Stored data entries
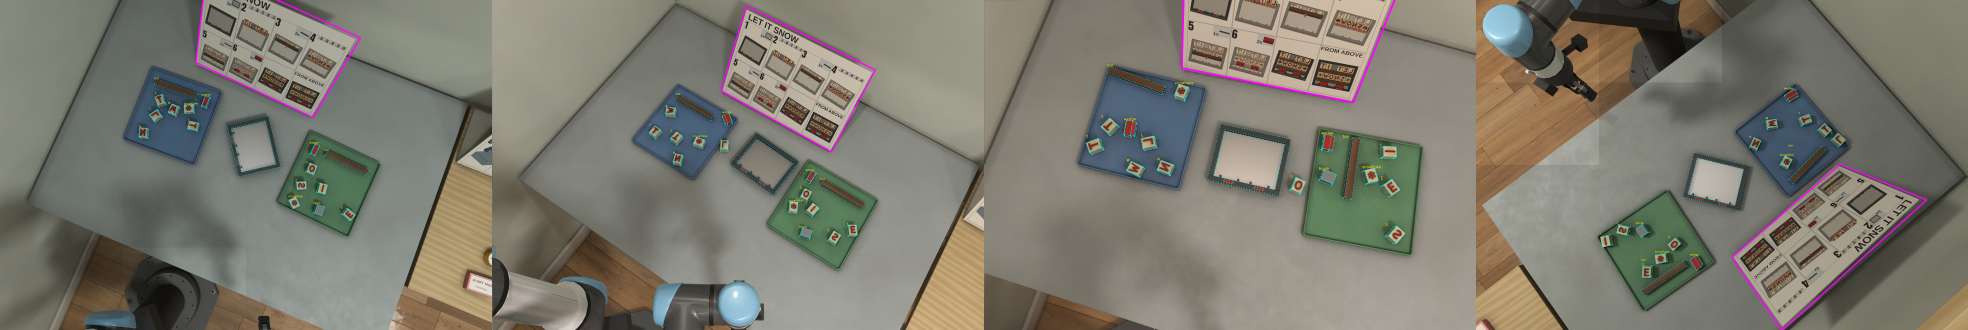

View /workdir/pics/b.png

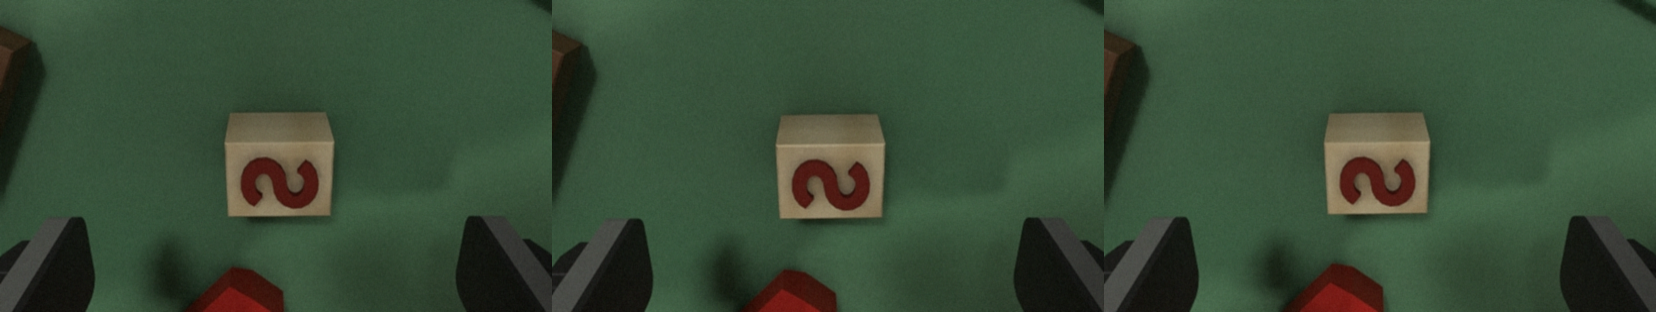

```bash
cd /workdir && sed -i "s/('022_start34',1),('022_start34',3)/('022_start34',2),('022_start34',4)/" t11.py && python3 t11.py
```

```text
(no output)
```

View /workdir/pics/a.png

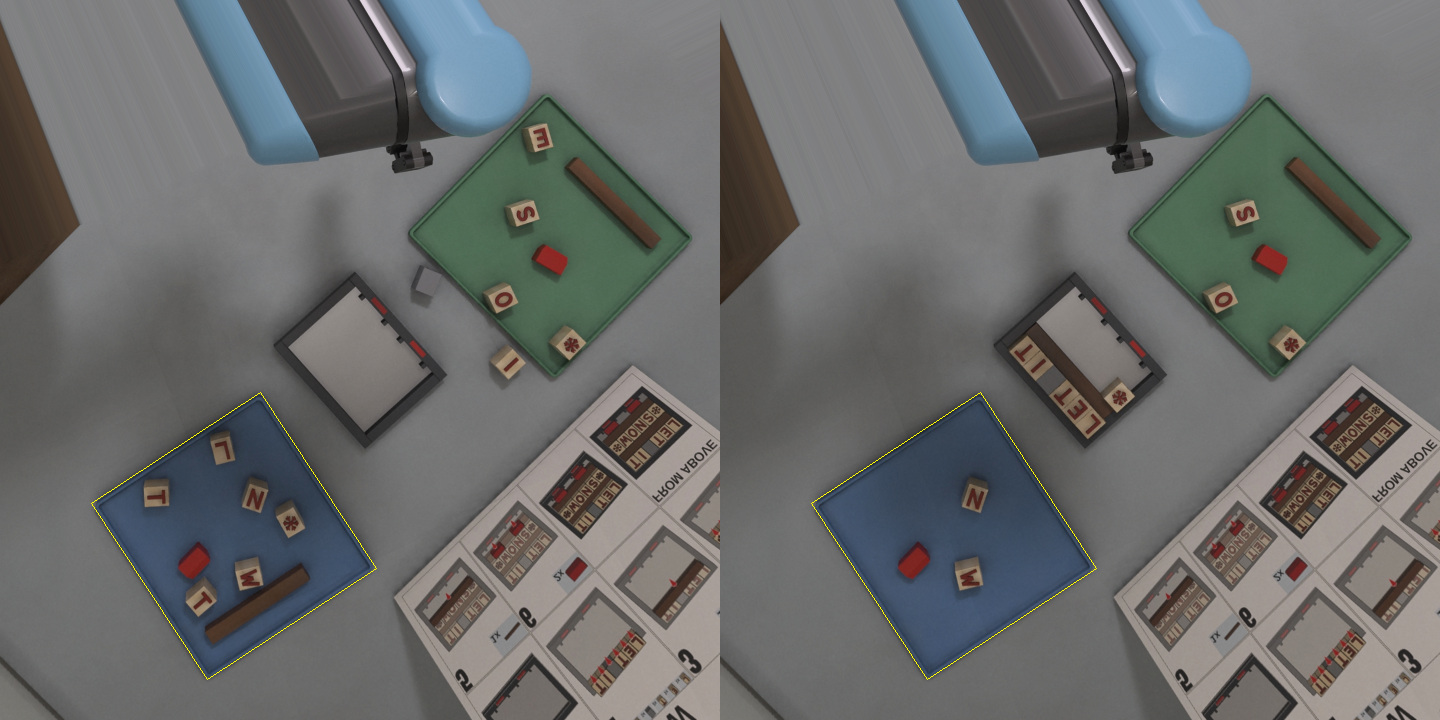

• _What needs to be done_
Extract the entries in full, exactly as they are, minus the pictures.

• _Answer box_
View /workdir/pics/b.png


```bash
cd /workdir && sed -i "s/('022_start34',1),('022_start34',3)/('022_start34',2),('022_start34',4)/" t11.py && python3 t11.py
```

```text
(no output)
```

View /workdir/pics/a.png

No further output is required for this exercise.